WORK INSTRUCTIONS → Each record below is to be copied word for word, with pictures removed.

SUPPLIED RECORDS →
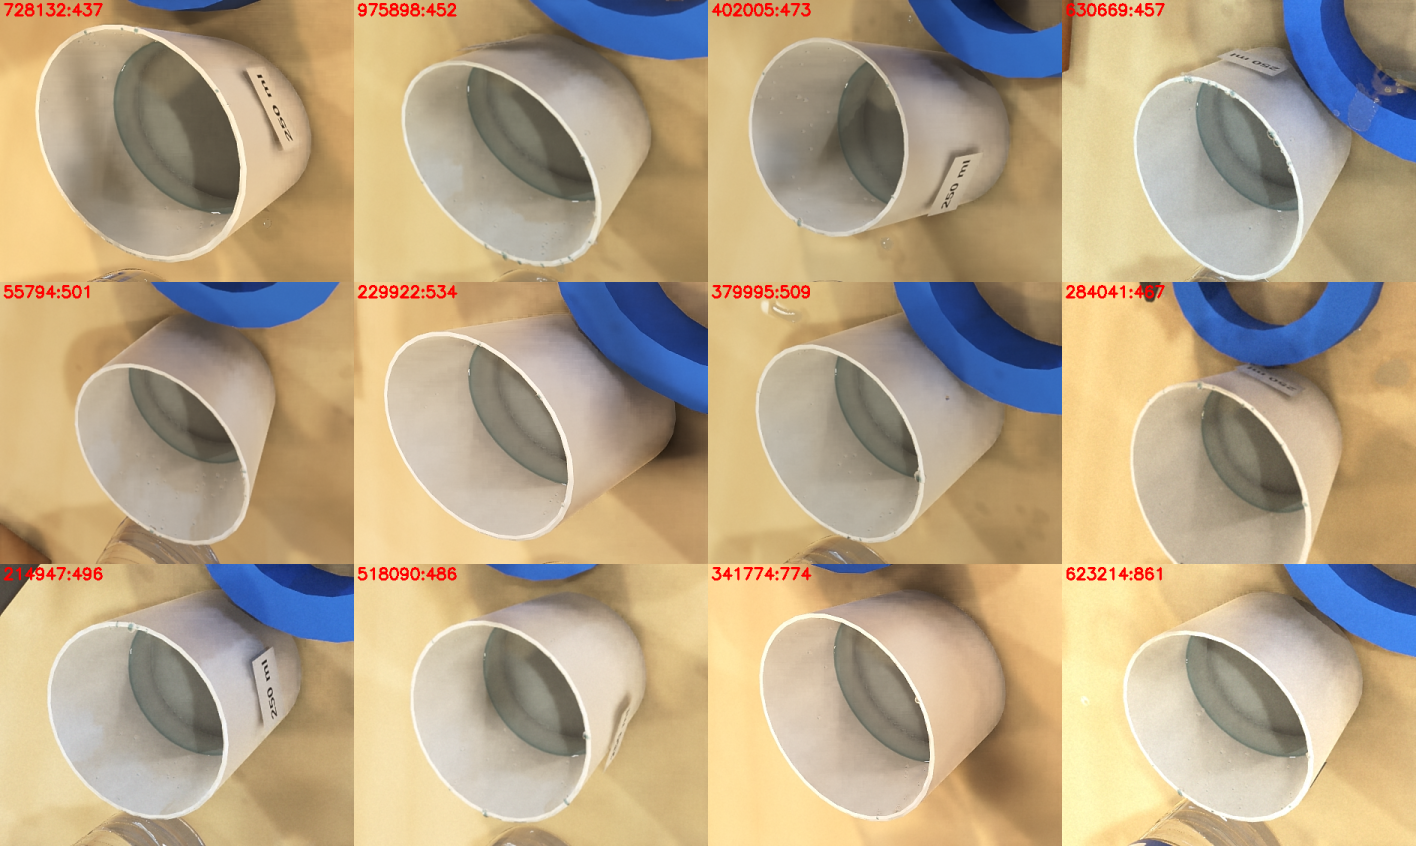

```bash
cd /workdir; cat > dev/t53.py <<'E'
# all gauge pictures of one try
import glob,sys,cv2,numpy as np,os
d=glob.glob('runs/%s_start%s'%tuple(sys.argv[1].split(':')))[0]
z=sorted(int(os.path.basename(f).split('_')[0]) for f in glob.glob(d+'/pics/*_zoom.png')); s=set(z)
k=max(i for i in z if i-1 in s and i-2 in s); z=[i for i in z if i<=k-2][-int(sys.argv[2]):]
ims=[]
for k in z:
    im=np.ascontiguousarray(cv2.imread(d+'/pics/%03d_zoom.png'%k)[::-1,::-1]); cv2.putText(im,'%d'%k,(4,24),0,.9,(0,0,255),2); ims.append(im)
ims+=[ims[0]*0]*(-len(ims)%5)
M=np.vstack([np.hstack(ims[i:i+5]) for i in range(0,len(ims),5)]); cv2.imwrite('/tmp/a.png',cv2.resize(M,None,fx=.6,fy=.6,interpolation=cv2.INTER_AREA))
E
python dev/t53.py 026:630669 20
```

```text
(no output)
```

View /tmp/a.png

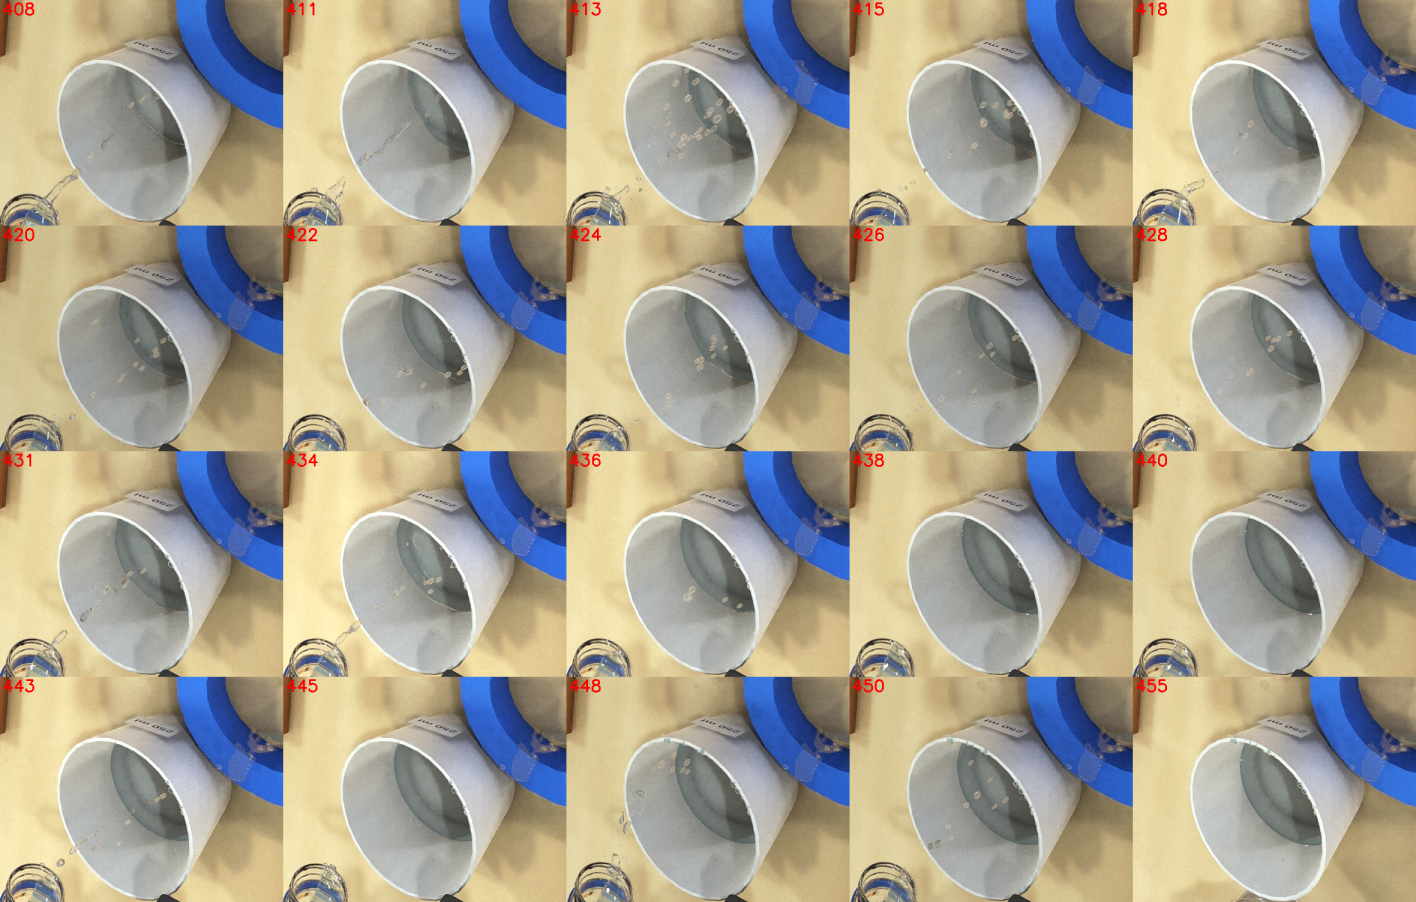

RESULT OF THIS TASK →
```bash
cd /workdir; cat > dev/t53.py <<'E'
# all gauge pictures of one try
import glob,sys,cv2,numpy as np,os
d=glob.glob('runs/%s_start%s'%tuple(sys.argv[1].split(':')))[0]
z=sorted(int(os.path.basename(f).split('_')[0]) for f in glob.glob(d+'/pics/*_zoom.png')); s=set(z)
k=max(i for i in z if i-1 in s and i-2 in s); z=[i for i in z if i<=k-2][-int(sys.argv[2]):]
ims=[]
for k in z:
    im=np.ascontiguousarray(cv2.imread(d+'/pics/%03d_zoom.png'%k)[::-1,::-1]); cv2.putText(im,'%d'%k,(4,24),0,.9,(0,0,255),2); ims.append(im)
ims+=[ims[0]*0]*(-len(ims)%5)
M=np.vstack([np.hstack(ims[i:i+5]) for i in range(0,len(ims),5)]); cv2.imwrite('/tmp/a.png',cv2.resize(M,None,fx=.6,fy=.6,interpolation=cv2.INTER_AREA))
E
python dev/t53.py 026:630669 20
```

```text
(no output)
```

View /tmp/a.png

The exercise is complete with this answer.